После третьей или четвёртой рюмки заговорили о войне, о Сталине. Собственно говоря, заговорил не Мика, а Вика, хотя Мика в 42-м году некоторое время был в Сталинграде, корреспондентом «Известий», в довольно близких отношениях был с Ерёменко, командующим фронтом, с Чуйковым. Хорошо знал, встречался там с Симоновым, Гроссманом…
– Кстати, ты читал вторую часть его романа, арестованного в своё время? – спросил Вика. – Недавно на Западе вышел. «Жизнь и судьба» называется.
– Пытался, не пошёл… И шрифт мелкий, глаза устают.
– То есть как это не пошёл? – опешил гость. – Ты, сталинградец, из-за мелкого шрифта не прочитал лучшее, что написано о Сталинграде? Не понимаю.
– Прочту, прочту, не беспокойся, – замахал руками Мика, точно отбиваясь. – Вообще про войну как-то не очень хочется. Столько уже написано.
– Ну а новоиспечённого лауреата небось всё же читал? Может, и писал даже?
– Чего с журналистами не бывает. Мемуары Черчилля, де Голля, даже о стихотворных упражнениях великого кормчего пришлось писать.
– А корифея всех времён и народов? В журнале «Иберия» за тысяча восемьсот какой-то там год?
– Нет, – коротко отрезал Мика и посмотрел на жену. – Где ж твоя хвалёная индейка, хозяйка?
Но малость выпивший гость не унимался:
– Поразили меня ваши водители троллейбусов и автобусов. Культ личности и тому подобное, а у них эта самая личность на самом видном месте, на ветровом стекле.
– Что ты хочешь, народ соскучился по настоящему хозяину.
– Ты это серьёзно? А коллективизация, расправа с армией, ГУЛАГ, дело врачей, всё это что, забыто?
– Ну как тебе сказать…
И так и не сказал, зазвонил телефон, потом вышел из кабинета с книгой в руках.
– Тут кое-какие мои статейки.
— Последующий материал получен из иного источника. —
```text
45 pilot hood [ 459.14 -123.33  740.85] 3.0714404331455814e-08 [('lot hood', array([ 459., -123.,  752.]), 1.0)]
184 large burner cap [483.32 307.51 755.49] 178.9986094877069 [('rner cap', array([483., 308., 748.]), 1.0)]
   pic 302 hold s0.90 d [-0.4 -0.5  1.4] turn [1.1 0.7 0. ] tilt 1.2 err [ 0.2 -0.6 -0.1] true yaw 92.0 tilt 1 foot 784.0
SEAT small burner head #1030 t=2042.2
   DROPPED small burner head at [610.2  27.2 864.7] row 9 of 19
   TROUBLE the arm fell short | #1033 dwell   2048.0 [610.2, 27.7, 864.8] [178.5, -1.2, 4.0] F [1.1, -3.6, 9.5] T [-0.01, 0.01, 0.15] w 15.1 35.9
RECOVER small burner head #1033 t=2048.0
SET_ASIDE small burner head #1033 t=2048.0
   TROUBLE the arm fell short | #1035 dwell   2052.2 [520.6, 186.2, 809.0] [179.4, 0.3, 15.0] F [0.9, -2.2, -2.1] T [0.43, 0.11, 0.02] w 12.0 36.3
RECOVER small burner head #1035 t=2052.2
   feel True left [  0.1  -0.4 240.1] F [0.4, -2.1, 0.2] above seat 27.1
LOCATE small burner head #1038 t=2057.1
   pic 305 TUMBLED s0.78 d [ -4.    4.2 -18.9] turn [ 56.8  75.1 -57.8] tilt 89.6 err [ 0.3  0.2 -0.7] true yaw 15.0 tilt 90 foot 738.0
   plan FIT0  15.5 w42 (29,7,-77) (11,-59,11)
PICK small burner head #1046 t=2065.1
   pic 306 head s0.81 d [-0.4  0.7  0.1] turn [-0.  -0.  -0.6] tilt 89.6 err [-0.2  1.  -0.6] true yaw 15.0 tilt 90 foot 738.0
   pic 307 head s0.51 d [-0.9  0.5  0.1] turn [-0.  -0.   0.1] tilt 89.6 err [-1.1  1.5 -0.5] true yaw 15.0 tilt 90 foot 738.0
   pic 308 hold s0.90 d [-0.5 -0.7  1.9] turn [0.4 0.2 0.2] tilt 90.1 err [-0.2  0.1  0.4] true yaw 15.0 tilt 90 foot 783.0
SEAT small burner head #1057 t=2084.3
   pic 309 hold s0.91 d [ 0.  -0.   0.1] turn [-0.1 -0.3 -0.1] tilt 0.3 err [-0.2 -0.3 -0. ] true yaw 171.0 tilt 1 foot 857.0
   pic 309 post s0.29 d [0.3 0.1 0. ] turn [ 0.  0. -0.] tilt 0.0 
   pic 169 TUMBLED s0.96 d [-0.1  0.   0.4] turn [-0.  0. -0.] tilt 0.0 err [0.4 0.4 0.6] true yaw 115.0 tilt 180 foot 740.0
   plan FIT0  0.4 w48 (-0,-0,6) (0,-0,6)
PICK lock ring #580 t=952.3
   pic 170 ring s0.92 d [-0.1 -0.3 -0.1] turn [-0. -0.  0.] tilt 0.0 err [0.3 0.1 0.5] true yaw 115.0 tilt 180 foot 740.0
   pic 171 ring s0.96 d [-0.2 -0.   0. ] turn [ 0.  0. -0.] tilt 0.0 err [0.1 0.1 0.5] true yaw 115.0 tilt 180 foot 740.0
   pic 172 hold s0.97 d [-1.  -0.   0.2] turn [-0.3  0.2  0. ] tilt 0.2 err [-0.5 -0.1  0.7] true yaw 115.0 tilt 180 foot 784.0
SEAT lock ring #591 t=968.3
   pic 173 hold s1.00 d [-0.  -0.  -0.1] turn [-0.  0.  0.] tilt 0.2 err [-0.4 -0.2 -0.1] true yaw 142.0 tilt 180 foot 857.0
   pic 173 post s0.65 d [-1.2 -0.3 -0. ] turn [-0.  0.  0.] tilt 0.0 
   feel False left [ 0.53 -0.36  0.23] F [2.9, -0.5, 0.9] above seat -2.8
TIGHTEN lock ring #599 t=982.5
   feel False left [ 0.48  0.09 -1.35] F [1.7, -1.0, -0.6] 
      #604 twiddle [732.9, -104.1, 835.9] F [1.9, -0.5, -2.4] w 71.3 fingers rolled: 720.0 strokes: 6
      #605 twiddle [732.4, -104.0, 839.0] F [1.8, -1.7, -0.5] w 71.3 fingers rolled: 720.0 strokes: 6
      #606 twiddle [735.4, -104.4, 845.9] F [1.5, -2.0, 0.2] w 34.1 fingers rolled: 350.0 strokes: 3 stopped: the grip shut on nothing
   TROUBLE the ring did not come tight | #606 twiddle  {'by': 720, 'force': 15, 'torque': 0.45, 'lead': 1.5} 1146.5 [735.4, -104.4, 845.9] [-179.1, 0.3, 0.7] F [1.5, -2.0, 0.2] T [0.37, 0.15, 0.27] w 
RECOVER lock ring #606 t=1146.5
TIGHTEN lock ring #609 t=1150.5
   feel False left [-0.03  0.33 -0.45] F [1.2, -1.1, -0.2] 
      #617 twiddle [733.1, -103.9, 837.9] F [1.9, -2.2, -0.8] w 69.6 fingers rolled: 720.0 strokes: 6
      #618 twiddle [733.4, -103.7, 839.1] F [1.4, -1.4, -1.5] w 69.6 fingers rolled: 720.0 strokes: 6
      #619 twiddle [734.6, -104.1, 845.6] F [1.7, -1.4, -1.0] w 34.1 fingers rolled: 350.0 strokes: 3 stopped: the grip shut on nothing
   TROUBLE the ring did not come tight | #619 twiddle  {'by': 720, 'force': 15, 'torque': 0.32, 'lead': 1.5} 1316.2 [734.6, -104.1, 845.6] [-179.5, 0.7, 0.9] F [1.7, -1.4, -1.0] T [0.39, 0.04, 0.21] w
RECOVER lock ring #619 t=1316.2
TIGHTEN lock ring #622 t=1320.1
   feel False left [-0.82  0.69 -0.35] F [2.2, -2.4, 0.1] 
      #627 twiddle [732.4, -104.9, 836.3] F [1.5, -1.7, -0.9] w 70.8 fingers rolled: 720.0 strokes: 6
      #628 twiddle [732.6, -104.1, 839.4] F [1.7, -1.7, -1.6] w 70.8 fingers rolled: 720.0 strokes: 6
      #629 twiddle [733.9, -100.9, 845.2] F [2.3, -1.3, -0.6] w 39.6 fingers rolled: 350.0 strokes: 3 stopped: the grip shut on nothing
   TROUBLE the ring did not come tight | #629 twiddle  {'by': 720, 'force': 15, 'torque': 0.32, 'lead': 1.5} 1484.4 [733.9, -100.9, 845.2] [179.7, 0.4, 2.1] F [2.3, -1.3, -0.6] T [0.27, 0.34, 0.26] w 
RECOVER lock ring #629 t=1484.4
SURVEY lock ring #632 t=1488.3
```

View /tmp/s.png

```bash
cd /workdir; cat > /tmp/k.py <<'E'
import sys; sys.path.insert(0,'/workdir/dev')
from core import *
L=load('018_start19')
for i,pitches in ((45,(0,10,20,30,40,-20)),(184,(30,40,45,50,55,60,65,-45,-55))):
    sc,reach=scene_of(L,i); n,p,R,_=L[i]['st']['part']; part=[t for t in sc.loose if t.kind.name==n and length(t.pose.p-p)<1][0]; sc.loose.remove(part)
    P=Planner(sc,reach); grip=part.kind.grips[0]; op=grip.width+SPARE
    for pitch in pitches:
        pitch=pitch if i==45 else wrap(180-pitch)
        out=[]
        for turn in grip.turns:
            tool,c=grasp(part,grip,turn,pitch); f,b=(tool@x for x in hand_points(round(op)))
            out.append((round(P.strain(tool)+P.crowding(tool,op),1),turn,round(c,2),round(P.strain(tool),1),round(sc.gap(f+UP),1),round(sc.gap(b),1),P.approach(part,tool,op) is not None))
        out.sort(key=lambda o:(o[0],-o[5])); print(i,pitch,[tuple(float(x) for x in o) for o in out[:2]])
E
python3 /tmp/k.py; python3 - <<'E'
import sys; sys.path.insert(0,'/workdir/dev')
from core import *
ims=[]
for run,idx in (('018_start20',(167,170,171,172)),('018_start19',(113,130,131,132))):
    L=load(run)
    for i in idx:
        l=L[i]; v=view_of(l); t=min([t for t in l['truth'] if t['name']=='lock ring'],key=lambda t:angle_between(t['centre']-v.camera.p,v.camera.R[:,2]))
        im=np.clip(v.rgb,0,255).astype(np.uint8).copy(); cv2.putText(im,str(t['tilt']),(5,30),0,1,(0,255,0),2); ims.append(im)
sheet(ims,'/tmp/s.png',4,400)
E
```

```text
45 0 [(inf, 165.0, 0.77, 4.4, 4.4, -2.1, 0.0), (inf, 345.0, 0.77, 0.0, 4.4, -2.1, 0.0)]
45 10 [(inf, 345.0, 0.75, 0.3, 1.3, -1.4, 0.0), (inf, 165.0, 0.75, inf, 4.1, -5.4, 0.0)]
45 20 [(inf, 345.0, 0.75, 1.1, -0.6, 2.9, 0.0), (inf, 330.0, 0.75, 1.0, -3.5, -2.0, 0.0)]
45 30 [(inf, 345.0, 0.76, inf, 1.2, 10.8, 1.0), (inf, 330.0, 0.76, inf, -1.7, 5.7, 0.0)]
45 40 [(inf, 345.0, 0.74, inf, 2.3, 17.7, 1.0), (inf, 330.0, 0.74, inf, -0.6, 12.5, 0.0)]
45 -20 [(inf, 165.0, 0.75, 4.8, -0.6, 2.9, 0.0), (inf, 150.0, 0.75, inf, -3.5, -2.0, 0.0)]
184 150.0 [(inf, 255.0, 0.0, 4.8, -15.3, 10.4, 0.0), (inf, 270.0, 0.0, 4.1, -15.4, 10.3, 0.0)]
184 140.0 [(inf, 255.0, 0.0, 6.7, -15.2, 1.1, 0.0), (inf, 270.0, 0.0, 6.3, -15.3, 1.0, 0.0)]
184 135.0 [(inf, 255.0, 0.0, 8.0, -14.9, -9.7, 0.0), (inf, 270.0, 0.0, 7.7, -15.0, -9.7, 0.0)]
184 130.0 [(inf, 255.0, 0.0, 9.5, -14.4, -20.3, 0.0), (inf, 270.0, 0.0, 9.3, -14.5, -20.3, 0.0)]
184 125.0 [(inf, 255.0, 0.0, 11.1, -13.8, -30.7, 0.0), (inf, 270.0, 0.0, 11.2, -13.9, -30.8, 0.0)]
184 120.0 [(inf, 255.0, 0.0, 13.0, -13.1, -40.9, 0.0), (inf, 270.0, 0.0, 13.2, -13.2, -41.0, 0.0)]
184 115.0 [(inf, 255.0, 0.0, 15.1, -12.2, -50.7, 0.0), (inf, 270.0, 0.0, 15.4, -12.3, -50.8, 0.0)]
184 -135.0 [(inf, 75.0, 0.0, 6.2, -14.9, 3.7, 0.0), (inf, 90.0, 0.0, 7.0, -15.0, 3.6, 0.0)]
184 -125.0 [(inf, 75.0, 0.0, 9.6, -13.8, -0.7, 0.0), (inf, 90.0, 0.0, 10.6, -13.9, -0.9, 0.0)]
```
О разных странах. О Южном полюсе даже. Бывал там, нет? А я был.
На первой странице размашистым почерком было написано:
«Другу детства, французскому писателю от советского журналиста. Ха-ха! Мика».
Расставаясь, о месте новой встречи не условились. Не было даже сказано: «Будешь в Париже, заходи».